Initially, we must determine whether the district court order conclusively resolves the disputed question. Levine argues that with respect to the class of cases to which he would make the interlocutory appeal rule applicable — the expiration of the statute of limitations must be manifest on the face of the indictment — the order would be a complete and final rejection of the defendant's claim in the district court. Despite the superficial attractiveness of such a position, we are disinclined to adopt it, at least as a general rule. Because crimes that appear to be barred on the face of an indictment may fit within an exception to the statute of limitations, Levine's demand for a rule of immediate appealability would often produce needless disruption.
Customarily, statutes of limitations embody exceptions that permit a tolling of the time period with respect to fugitives from justice. See 18 U.S.C. § 3290.
However, we need not determine the extent to which pretrial orders denying motions to dismiss on statute of limitations grounds dispositively resolve such issues. For in the present case, the government agrees that the district court's order is a conclusive determination of the limitations defense. Yet the present situation is unique. The trial judge, assuming that the limitations period had run, decided that the statute of limitations defense had nevertheless been validly waived with respect to certain counts. We are accordingly reluctant to expand the government's present concession with respect to the conclusiveness of the pretrial order to a rule of general applicability. While the limitations defense may be waived if not asserted before or at trial, the converse — that once raised and rejected it is not subject to reexamination by the trial court — simply does not hold.
The government, for instance, might plausibly assert that the defendant had waived his limitations defense only to find itself unable to demonstrate later an intentional relinquishment of a known statutory right. Moreover, the pretrial rejection of a limitations defense normally would not preclude the defendant from raising such a claim again should it appear in the course of trial that the government failed to carry the burden of proving that certain acts occurred within the statutory period.
Nonetheless, in the case before us, all parties concede that the five-year statutory period has expired. Further, the district court conducted lengthy pretrial hearings prior to determining that the defendant had knowingly and intelligently, with the aid of counsel, waived his limitations defense. For purposes of our immediate review, the record indicates the execution of a voluntary waiver which forecloses assertion of the statute of limitations attack. Although Levine's waiver may prove to have unfavorable consequences, he cannot subsequently repudiate his bargain simply because hindsight indicates that a different strategy might have occasioned more desirable results. Cf. Fontaine v. United States,
B.
The second Cohen criterion attempts to gauge whether the issue to be resolved is completely collateral to the primary claim that has been asserted.

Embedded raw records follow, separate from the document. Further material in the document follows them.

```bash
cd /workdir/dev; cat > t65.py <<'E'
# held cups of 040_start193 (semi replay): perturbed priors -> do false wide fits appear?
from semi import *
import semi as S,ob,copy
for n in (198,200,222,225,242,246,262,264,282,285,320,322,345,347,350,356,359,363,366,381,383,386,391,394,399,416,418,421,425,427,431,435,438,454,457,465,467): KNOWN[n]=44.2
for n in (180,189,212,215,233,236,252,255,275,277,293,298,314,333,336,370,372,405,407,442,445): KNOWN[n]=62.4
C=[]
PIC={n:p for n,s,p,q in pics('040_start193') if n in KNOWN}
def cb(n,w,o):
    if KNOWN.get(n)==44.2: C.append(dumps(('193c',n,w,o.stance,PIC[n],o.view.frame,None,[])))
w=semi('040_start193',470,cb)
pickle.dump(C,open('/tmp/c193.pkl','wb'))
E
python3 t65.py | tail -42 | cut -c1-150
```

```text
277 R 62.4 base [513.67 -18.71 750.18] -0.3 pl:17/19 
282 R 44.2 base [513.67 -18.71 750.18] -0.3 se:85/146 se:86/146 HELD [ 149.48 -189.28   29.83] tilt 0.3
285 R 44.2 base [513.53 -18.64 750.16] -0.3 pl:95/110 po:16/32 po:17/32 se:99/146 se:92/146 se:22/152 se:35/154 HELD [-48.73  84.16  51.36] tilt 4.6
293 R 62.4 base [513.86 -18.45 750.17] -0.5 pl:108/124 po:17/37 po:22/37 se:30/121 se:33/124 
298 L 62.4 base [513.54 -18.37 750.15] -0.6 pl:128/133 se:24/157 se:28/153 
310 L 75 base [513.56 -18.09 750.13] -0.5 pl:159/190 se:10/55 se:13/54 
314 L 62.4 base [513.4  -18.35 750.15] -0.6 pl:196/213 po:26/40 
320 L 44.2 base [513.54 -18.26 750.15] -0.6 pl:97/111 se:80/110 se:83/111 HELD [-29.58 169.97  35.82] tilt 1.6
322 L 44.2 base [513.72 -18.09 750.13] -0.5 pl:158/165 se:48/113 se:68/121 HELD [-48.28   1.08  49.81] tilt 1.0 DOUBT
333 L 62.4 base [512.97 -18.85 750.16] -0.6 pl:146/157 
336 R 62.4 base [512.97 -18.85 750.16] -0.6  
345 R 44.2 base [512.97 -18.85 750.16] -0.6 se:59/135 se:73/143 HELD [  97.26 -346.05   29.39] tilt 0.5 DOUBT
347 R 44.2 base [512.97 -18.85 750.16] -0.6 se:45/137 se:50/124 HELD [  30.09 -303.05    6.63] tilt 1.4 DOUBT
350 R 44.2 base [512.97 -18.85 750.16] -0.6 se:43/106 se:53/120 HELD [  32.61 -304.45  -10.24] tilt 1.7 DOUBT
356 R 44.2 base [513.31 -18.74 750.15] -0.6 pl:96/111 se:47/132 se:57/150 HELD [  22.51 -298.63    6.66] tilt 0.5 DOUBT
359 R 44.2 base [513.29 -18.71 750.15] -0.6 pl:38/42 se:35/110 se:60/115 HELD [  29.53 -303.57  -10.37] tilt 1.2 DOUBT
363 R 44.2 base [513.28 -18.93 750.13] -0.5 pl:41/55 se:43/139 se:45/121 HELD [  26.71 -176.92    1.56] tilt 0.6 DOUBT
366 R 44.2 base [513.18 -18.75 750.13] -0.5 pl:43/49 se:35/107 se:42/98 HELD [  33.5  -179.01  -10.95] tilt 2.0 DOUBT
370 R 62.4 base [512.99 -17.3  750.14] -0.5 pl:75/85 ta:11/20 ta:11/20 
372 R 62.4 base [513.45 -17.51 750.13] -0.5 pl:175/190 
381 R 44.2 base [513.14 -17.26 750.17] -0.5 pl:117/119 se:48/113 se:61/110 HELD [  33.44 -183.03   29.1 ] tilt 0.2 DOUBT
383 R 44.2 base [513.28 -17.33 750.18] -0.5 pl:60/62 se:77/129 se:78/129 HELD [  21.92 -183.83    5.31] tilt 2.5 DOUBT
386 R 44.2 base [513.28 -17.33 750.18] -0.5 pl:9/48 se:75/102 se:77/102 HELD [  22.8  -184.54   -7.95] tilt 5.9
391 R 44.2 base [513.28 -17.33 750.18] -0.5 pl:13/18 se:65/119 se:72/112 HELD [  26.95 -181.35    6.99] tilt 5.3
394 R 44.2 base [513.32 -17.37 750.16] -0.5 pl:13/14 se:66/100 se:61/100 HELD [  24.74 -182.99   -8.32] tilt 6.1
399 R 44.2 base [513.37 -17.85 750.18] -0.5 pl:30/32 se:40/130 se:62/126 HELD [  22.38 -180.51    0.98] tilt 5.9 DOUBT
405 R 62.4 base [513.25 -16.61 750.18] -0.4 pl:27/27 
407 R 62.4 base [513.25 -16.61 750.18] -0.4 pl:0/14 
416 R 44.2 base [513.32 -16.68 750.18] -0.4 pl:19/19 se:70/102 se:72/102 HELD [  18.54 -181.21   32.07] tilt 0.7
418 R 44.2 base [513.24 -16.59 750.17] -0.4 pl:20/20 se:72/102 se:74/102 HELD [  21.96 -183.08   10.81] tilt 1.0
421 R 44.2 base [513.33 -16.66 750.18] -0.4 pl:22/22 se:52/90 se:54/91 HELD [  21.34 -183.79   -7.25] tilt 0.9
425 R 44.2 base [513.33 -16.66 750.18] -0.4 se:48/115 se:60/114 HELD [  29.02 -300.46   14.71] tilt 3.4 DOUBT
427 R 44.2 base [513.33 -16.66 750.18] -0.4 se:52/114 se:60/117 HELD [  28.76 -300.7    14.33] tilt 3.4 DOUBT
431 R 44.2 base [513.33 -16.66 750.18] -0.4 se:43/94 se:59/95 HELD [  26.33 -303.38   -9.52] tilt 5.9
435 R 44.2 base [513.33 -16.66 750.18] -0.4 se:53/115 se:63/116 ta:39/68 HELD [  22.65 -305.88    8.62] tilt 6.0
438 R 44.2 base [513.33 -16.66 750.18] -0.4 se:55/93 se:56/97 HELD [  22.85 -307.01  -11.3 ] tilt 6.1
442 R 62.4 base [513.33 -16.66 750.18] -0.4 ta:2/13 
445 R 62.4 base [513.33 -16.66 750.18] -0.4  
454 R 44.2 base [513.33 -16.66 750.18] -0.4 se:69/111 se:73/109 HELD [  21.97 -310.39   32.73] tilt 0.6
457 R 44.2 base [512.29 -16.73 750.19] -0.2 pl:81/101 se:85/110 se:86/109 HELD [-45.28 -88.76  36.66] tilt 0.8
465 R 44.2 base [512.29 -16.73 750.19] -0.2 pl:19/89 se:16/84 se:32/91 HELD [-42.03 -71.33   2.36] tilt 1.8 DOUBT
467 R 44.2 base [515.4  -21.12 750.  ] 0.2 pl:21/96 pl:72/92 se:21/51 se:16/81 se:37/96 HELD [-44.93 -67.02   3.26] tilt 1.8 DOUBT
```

As the Supreme Court noted in Grunewald v. United States, 353 U.S. 391, 77 S.Ct. 963, 1 L.Ed.2d 931 (1957), which focused on proof of an overt act furthering a tax evasion conspiracy within the indictment period: "the crucial question in determining whether the statute of limitations has run is the scope of the conspiratorial agreement, for it is that which determines both the duration of the conspiracy, and whether the act relied on as an overt act may properly be regarded as in furtherance of the conspiracy." Id. at 397, 77 S.Ct. at 970. Clearly, in such cases it is difficult to separate the limitations claim from the facts of the case and issues of guilt and innocence that will be established at trial.
United States v. Muse, 633 F.2d 1041 (2d Cir. 1980) (en banc), illustrates this well. In Muse, the government filed and sealed an indictment against Muse and three others five months before the limitations period ended. The government knew of Muse's whereabouts during much of the post-indictment period but, fearing that his arrest would trigger flight by his co-conspirators, did not arrest him. The court unsealed the indictment almost a year after the statute had run; thereafter the four alleged conspirators were apprehended. Following a jury verdict of guilty, Muse appealed claiming that the delay in unsealing the indictment denied him the protection of the statute of limitations.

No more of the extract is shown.